HyperX Alloy FPS Pro, Origins, Origins Core TKL
First out of the gate, HyperX has a number of good options even getting into budget range territory, starting with the Alloy FPS Pro at $70 dollars on Amazon, which is a TKL or Ten-KeyLess board, meaning the number-pad on the right is chopped off for a smaller footprint. It’s a decent gaming keyboard, and with all HyperX keyboards we’ve tested, the build quality is very good here.
With an internal steel frame and removable USB cable, the Alloy FPS Pro comes with either Cherry MX Red switches, which are linear and quiet, or Cherry MX Blue switches with a clicky sound. It’s a no-frills offering, so be aware it’s not RGB with only red back-lighting, and there’s no software support so no macros.
Media keys and volume controls are accessible through pressing function and a combination, but there are no dedicated keys. This is a minimally designed offering, so let’s take a step up on our Top 10 Gaming Keyboards list.
+Cherry Red/Blue choice
+Steel, sturdy build
-Only red backlight
-No software, no macros
-No dedicated media keys
The HyperX Alloy Origins is a full sized mechanical keyboard, going for $110 bucks and boasts an aircraft-grade aluminum body, and for switches, it offers linear quiet HyperX Red, clicky HyperX Blue, or tactile HyperX Aqua versions. The Alloy Origins has amazing full per-key RGB backlit keys, software profiles and macros, a detachable USB-C cable, and three-level height adjustment.
Usually with a detachable cable, the sacrifice you make is the possibility of a USB pass-through. What it doesn’t have are dedicated media/volume keys, and the keycaps themselves are just OK at this price range. There’s also a Alloy Origins Core TKL variant which is going for $90 bucks with either Red or Aqua switch options.
+HyperX Red/Blue/Aqua choice
+RGB and software, macros
+Detachable cable, 3 height adjust
-$25 more for pudding keys
-No dedicated media keys
HyperX Alloy Elite 2, like Pudding?
Just north of that price is their new Alloy Elite 2 at $130 bucks, a Full sized HyperX Red switch steel-frame keyboard with super beautiful RGB illumination and ABS Pudding keycaps, finally dedicated media keys.
There’s a volume control wheel and a top light bar for more RGB goodness, non-detachable USB but there’s a single USB 2.0 passthrough port top side. A really great looking keyboard, but at $130 dollars, getting expensive for this Top 10 Gaming Keyboards list.
+Pudding keys, amazing RGB
+Volume wheel, software, macros
+Quick & Media keys, steel frame
-A little larger footprint
-RGB might be too much for some?
Logitech G413 Carbon, G512 SE
Logitech has two entries on the our Top 10 Gaming keyboards, they have their $95 dollar Logitech G413 Carbon which is a good full sized mechanical gaming keyboard with Romer-G switches.
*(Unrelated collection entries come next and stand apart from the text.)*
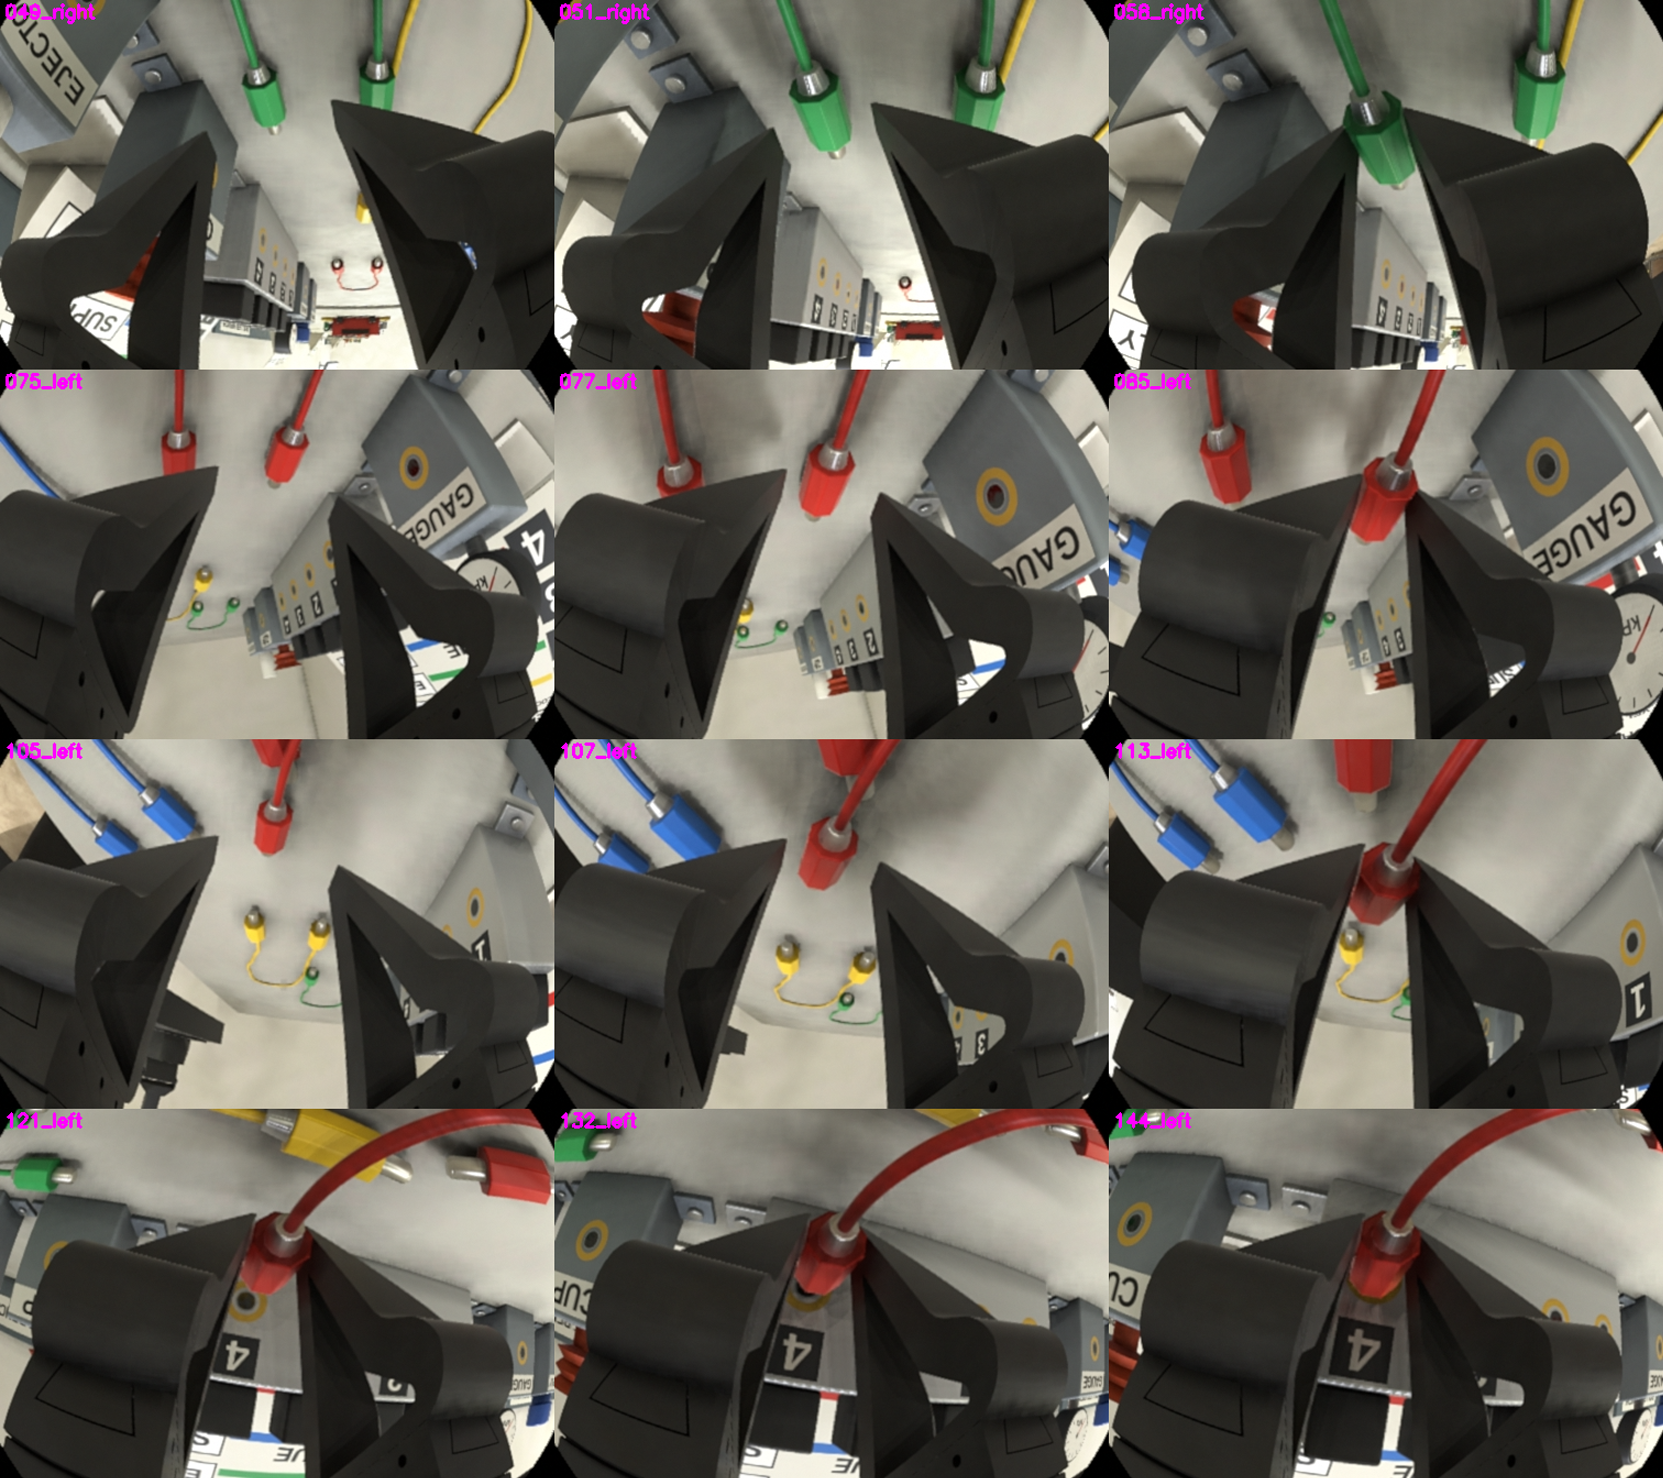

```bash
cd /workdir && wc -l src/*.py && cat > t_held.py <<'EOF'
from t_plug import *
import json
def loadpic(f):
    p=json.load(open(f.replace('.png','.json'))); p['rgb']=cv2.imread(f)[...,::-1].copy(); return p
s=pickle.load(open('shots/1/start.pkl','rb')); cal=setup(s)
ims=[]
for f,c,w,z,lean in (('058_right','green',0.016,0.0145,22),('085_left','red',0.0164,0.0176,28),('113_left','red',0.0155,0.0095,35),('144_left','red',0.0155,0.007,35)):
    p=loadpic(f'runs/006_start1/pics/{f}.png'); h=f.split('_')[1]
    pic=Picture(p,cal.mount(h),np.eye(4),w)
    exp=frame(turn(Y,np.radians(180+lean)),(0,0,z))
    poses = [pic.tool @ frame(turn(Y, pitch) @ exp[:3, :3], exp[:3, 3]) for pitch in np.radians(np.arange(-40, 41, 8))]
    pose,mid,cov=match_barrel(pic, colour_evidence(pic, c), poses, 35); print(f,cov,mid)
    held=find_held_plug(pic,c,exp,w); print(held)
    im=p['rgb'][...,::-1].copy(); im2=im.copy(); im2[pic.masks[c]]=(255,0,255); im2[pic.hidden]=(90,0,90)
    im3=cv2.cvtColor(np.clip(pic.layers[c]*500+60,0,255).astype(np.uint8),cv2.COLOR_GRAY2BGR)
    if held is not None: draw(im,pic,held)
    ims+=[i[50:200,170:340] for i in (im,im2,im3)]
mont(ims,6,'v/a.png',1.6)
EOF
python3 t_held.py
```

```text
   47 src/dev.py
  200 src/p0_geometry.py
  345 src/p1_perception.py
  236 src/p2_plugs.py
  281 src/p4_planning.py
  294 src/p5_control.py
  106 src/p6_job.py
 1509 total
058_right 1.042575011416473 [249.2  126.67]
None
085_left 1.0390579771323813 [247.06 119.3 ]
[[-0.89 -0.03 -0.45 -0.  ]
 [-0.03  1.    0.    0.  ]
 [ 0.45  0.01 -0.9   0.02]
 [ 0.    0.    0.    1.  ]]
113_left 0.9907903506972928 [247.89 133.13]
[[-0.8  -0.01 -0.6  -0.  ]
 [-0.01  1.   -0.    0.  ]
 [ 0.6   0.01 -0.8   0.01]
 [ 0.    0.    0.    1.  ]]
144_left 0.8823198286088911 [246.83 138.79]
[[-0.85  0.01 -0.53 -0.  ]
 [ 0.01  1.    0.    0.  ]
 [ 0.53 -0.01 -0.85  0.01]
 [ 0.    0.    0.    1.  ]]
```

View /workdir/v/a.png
With single color red led back-lighting, it does have software control and a single USB pass-through so that’s a big bonus, however no dedicated media or volume keys.
And for keyboards with USB pass-through, you’ll have two USB jacks to plug into the back of your PC, one for the keyboard, one for the pass-through. The construction for Logitech keyboards is solid, and this one’s no different, a good build for this entry level mechanical keyboard. It does also ship in a silver top with white LED back-lighting which looks nice but is harder to find, so let’s check…
+Romer-G switches, 12 extra keycaps
+Sturdy steel build, software, macros
+USB pass, Silver
+White LED variant
-Only red backlight
-Edges are a bit sharp
The Logitech G512 Second Edition Lightsync goes for around $100, with a full-sized anodized aluminum top plate for rigid construction. With the brushed looking surface comes either clicky or Romer-G tactile switches. There’s Lightsync full RGB software integration with support for macros, but no dedicated media or volume keys, or USB pass-through.
+Clicky/ Romer-G choice, 12 extra keycaps
+Sturdy steel build, software, macros
+USB pass, Lightsync game effects
-Full range but subtle RGB
-No dedicated media keys
It’s the last keyboard we’ll recommend from them as their next level up is the Logitech Pro X at $150 which is both hard to find and too rich for my blood, but we’ll mention it as it’s a TKL model with GX blue brown or red switches- and the switches are actually removable and swappable. It comes with a keycap and keyswitch puller included. Let’s continue with our Top 10 Gaming keyboards.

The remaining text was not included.